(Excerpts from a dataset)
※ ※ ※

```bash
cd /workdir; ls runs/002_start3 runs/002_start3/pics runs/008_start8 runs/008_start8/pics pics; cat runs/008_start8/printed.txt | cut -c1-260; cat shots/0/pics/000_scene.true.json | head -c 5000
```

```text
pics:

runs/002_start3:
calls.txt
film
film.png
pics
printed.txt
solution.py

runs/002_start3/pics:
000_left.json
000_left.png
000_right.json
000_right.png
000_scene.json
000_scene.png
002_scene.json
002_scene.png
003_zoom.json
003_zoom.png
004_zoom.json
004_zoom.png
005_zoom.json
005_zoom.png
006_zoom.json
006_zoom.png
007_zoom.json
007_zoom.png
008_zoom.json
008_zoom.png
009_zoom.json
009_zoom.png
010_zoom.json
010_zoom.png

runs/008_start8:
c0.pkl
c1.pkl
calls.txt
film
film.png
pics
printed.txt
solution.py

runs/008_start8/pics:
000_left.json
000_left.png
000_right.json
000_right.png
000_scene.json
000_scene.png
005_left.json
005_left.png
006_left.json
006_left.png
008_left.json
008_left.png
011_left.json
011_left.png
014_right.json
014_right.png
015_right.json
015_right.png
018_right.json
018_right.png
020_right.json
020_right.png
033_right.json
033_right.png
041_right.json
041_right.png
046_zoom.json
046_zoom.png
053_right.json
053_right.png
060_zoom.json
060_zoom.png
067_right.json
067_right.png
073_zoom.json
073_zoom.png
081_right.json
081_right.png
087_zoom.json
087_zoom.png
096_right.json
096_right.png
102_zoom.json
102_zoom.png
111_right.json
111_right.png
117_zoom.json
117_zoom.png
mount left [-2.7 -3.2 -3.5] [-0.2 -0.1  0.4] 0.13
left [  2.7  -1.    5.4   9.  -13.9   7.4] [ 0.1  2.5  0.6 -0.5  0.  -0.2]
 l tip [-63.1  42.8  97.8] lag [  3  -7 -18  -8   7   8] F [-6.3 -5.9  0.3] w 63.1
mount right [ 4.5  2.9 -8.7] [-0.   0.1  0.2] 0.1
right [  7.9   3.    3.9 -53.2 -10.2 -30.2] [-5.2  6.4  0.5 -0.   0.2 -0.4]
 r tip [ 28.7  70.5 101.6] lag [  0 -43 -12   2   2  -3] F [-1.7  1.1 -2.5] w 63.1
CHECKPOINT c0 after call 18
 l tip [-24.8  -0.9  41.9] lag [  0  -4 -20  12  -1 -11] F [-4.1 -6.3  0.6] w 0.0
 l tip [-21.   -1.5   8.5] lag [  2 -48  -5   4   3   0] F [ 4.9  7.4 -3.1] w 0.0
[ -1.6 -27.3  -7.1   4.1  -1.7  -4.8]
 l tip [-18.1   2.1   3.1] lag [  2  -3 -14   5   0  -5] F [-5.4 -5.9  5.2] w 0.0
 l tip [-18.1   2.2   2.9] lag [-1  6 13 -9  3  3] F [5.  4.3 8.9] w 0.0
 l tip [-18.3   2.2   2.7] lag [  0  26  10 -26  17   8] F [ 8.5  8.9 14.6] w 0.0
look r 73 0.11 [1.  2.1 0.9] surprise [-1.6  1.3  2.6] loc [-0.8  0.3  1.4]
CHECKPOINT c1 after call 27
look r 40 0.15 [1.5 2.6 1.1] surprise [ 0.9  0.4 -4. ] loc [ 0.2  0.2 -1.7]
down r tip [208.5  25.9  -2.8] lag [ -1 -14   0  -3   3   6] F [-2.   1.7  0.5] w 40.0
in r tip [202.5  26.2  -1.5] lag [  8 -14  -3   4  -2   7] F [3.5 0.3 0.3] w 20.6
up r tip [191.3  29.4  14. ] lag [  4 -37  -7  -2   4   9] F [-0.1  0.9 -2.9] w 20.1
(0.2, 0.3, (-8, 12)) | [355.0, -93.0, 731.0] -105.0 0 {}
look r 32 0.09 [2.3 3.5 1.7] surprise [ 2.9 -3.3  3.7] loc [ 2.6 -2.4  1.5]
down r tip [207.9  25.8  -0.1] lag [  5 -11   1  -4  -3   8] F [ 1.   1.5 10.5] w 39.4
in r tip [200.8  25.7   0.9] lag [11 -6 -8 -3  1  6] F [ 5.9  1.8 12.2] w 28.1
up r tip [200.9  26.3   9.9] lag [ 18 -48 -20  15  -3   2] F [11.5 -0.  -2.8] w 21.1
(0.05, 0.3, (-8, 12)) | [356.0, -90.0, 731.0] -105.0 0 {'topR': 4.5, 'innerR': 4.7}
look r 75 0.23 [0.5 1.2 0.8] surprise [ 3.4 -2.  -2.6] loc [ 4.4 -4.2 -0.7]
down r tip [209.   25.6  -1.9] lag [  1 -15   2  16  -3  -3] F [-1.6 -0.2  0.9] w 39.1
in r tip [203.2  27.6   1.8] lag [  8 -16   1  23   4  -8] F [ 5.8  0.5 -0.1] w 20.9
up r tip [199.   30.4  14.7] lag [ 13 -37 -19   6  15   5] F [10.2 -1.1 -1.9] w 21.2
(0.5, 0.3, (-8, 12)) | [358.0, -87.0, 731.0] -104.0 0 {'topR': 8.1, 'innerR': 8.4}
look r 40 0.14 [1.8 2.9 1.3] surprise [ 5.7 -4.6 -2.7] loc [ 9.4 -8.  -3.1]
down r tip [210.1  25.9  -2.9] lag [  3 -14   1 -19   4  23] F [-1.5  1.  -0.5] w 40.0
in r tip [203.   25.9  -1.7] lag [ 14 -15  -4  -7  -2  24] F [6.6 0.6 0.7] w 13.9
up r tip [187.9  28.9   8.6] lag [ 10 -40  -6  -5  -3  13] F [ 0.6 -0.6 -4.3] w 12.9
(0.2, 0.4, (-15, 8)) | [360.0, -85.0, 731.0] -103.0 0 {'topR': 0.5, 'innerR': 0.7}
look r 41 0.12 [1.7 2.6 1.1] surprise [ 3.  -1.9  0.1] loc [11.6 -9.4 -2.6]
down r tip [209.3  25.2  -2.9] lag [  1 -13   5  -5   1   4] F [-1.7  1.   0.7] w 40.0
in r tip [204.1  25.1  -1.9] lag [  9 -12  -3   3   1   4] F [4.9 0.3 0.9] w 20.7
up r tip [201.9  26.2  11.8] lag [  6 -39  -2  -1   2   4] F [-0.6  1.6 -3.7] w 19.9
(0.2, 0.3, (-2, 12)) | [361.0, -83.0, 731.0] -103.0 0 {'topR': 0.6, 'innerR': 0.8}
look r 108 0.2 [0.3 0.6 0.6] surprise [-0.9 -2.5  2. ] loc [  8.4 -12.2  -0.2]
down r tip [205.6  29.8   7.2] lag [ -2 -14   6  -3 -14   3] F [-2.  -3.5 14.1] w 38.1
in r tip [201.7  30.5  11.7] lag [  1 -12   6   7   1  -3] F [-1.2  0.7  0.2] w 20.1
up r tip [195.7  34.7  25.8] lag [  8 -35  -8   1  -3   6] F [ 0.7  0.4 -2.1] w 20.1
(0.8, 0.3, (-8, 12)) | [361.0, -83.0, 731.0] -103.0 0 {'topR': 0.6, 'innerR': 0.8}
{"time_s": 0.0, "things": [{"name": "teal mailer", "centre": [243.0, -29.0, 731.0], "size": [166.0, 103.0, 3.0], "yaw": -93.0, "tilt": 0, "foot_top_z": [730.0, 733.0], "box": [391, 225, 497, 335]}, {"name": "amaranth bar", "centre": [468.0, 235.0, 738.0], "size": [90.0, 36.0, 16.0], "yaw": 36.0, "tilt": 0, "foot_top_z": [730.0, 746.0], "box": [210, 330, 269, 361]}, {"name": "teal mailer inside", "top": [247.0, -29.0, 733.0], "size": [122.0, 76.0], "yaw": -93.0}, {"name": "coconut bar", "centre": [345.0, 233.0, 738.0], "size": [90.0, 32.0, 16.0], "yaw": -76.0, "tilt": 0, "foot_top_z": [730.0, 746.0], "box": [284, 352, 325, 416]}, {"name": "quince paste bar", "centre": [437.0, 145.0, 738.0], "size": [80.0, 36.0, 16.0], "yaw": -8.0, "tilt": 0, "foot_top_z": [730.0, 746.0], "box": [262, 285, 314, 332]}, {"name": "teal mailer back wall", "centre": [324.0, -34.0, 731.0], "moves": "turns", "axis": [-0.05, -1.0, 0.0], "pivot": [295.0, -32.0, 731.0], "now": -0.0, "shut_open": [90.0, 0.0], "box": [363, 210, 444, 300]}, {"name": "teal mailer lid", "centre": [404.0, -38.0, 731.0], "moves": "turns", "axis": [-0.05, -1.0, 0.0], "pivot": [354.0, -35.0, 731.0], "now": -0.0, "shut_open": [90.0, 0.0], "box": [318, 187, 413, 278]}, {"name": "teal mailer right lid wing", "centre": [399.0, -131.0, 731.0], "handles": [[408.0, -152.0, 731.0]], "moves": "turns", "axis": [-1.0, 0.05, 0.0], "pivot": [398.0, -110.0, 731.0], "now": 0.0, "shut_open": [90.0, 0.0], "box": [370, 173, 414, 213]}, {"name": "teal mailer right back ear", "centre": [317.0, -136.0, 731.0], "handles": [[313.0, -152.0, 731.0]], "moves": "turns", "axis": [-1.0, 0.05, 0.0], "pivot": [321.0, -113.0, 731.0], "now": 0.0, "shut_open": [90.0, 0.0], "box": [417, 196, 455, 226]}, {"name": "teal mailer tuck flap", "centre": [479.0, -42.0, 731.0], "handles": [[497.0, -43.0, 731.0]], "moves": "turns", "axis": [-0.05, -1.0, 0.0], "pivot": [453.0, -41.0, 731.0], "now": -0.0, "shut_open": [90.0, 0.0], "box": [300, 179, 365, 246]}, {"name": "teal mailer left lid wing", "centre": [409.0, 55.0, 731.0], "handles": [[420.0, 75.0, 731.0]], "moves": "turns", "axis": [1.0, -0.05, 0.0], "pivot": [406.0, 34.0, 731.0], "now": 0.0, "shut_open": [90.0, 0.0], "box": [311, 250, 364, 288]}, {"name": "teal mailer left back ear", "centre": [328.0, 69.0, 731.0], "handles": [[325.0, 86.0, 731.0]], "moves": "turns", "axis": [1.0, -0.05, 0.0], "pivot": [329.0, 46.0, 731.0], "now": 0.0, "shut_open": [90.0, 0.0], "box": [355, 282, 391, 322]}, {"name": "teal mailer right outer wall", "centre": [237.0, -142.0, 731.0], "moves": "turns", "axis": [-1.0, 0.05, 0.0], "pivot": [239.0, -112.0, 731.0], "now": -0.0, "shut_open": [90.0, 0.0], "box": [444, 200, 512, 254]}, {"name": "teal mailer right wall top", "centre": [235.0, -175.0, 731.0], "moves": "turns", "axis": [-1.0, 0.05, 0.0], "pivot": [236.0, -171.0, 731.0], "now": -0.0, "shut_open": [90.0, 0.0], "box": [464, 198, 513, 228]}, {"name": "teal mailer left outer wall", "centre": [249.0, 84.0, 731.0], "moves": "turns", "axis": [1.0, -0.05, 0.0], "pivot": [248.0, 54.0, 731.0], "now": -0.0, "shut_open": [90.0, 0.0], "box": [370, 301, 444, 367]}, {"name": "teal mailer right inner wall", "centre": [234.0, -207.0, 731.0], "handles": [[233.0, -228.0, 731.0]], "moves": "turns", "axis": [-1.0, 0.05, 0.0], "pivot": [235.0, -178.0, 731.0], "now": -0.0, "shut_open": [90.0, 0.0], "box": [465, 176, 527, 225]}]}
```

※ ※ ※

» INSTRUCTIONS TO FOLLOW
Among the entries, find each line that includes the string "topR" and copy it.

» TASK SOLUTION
(0.05, 0.3, (-8, 12)) | [356.0, -90.0, 731.0] -105.0 0 {'topR': 4.5, 'innerR': 4.7}
(0.5, 0.3, (-8, 12)) | [358.0, -87.0, 731.0] -104.0 0 {'topR': 8.1, 'innerR': 8.4}
(0.2, 0.4, (-15, 8)) | [360.0, -85.0, 731.0] -103.0 0 {'topR': 0.5, 'innerR': 0.7}
(0.2, 0.3, (-2, 12)) | [361.0, -83.0, 731.0] -103.0 0 {'topR': 0.6, 'innerR': 0.8}
(0.8, 0.3, (-8, 12)) | [361.0, -83.0, 731.0] -103.0 0 {'topR': 0.6, 'innerR': 0.8}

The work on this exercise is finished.